I haven't posted in couple of months, for various reasons, and I need to figure out some way of making it a habit to write here on a more regular basis.
That being said, I feel like I've been doing a pretty good job of working on my goal to be happier and healthier. In some ways I feel like I have been more emotional, but not necessarily in a bad way. In fact, multiple articles I've read and videos that I have watched have told me that as we become more awakened, we can become more emotional and/or sensitive to the world around us. I think for me this has proven true, as I have been spending more time and energy on reorganizing my life, and questioning certain choices and decisions. I feel that I'm just starting to enter a period of transformation, and that I am becoming stronger and happier because of it.
Not to say that I don't still have major stressors in my life, but I'm slowly learning to work past them, and not let them control my life, although it can be extremely hard sometimes. This week in particular has been extremely stressful, due to an incident that was out of my control that happened last week, and in some ways I have felt like I was drowning in stress and anxiety. Normally I am able to keep my anxiety under control pretty well, but the last week really has presented a challenge, and it's been hard.
However, last night, walking home from work after a very nice, warm spring day, surrounded by the fragrant aroma of blooming flowers... I finally felt like I could breathe again for the first time in several days.
Now, I know that in life there will always be moments of sadness, or stress, or anger, but one thing I have learned is that no matter how bad things can get, there is always something to be thankful for or to smile about. Friends and family have kept me going this week; the last few years I have purposely surrounded myself with people who are positive, and supportive, and who I know will always be there for me if I need anything. As funny as it sounds, my mom's chickens also can really help when I'm having a rough time. I have a favorite one named Dolly, who is a little orange silkie, and I have been picking her up and cuddling her since she was a little chick and would fall asleep cuddled up in my jacket, against my neck.
Flowers, sunshine, wind, birdsong, books, a hot cup of tea, a cat cuddled up on my lap, the giggles of my children - all of these are things that make me smile and get through any hardships I may be going through.

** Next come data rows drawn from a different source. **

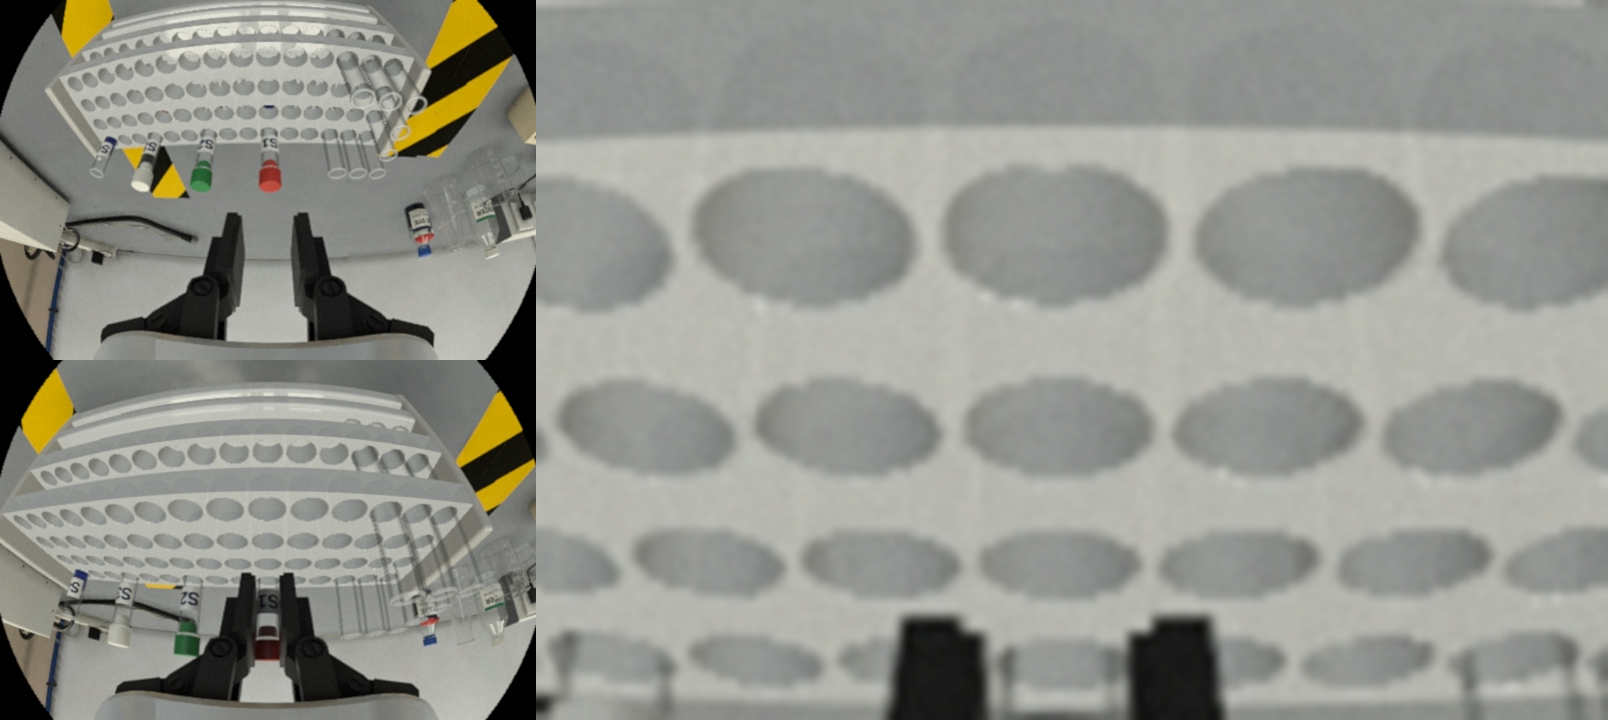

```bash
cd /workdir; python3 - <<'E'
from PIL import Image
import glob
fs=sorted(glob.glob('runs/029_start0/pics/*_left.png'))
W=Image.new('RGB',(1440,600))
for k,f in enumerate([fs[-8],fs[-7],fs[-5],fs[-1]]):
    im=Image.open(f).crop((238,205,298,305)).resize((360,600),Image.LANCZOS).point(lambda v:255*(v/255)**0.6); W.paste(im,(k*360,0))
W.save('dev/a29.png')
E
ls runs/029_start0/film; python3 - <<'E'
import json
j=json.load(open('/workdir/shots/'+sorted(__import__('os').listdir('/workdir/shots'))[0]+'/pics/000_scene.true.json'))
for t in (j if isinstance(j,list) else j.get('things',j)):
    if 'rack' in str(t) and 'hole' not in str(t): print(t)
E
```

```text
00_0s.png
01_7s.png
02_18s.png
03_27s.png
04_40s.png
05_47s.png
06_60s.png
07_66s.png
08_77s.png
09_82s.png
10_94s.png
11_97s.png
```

I think one of the most important things to remember is that no matter how bad we feel in a moment, things can always get better, and that the way we react and cope with a situation, is what will make all of the difference in the long run.
I may have had a hard week, but that's all it is, a hard week, and I refuse to let it effect my life. I have so many thing to be happy about and thankful for, and I choose to focus on those instead.